Questo numero di Haematologica contiene il rapporto di uno studio PETHEMA e GETH sul ruolo di imatinib in Ph+ ALL.1 Questo piccolo studio mirava – in sostanza – a ‘scoprire cosa succedeva’ quando ai pazienti adulti con Ph+ ALL veniva dato imatinib associato alla chemioterapia durante l’induzione. L’HSCT allogenico era raccomandato per tutti i pazienti ed era consentito qualsiasi numero di fonti di donatori. Secondo il protocollo, l’imatinib doveva essere ripreso dopo il trapianto. Lo studio ha mostrato un tasso di remissione completa più alto con la combinazione di chemioterapia e imatinib rispetto ai controlli storici che ricevevano la sola chemioterapia. Ha anche mostrato che un numero maggiore di pazienti è stato in grado di sottoporsi a HSCT nella prima remissione completa, sempre in confronto al numero di controlli storici.
Anche se il protocollo dello studio prevedeva la somministrazione continua di imatinib per 1 anno dopo il trapianto, questo non era spesso possibile. L’inclusione di uno spettro aperto di possibili fonti di cellule staminali/tipi di trapianto (per esempio sangue del cordone ombelicale, condizionamento a intensità ridotta) con diversi potenziali di complicazioni post-trapianto rende problematica l’interpretazione di questa situazione, a causa del piccolo numero di pazienti studiati. Il valore di imatinib post-trapianto rimane indeterminato. Tuttavia, è significativo per la pratica clinica di routine che anche in un piccolo studio, non era pragmaticamente possibile somministrare imatinib dopo il trapianto in molti casi. Per quanto riguarda l’esito complessivo, i tassi di sopravvivenza libera da malattia e complessiva a 4 anni erano entrambi del 30%, che è un risultato piuttosto deludente nell'”era imatinib”, sorprendentemente, si confronta sfavorevolmente con i risultati di UKALL12/ECOG2993 in cui i tassi di sopravvivenza complessiva per i pazienti sottoposti a HSCT allogenico nell'”era pre-imatinib” erano del 44% (donatore fratello) e 36% (donatore non correlato).

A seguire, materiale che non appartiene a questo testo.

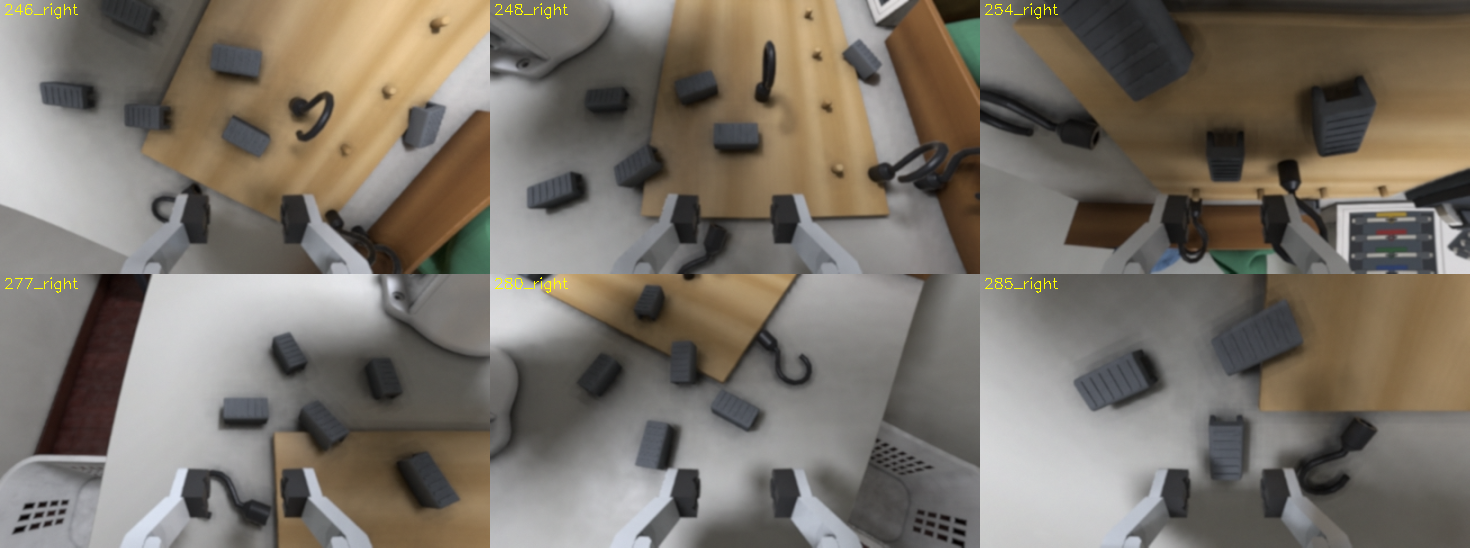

I dati presentati supportano gli attuali approcci alla terapia di Ph+ ALL con imatinib e HSCT allogenico. Anche se con un follow-up più lungo rispetto agli studi iniziali, l’esito complessivo dei pazienti sottoposti a trattamento combinato con imatinib e chemioterapia seguito da un trattamento HSCT allogenico/imatinib non sembra differire sostanzialmente da quello che ci si potrebbe aspettare nell’era pre-imatinib. Questi dati sono benvenuti e informativi, ma non presentano alcuna sfida alla pratica attuale. Si può ancora concludere da questo studio che il valore complessivo di imatinib nel risultato a lungo termine di Ph+ ALL rimane incerto.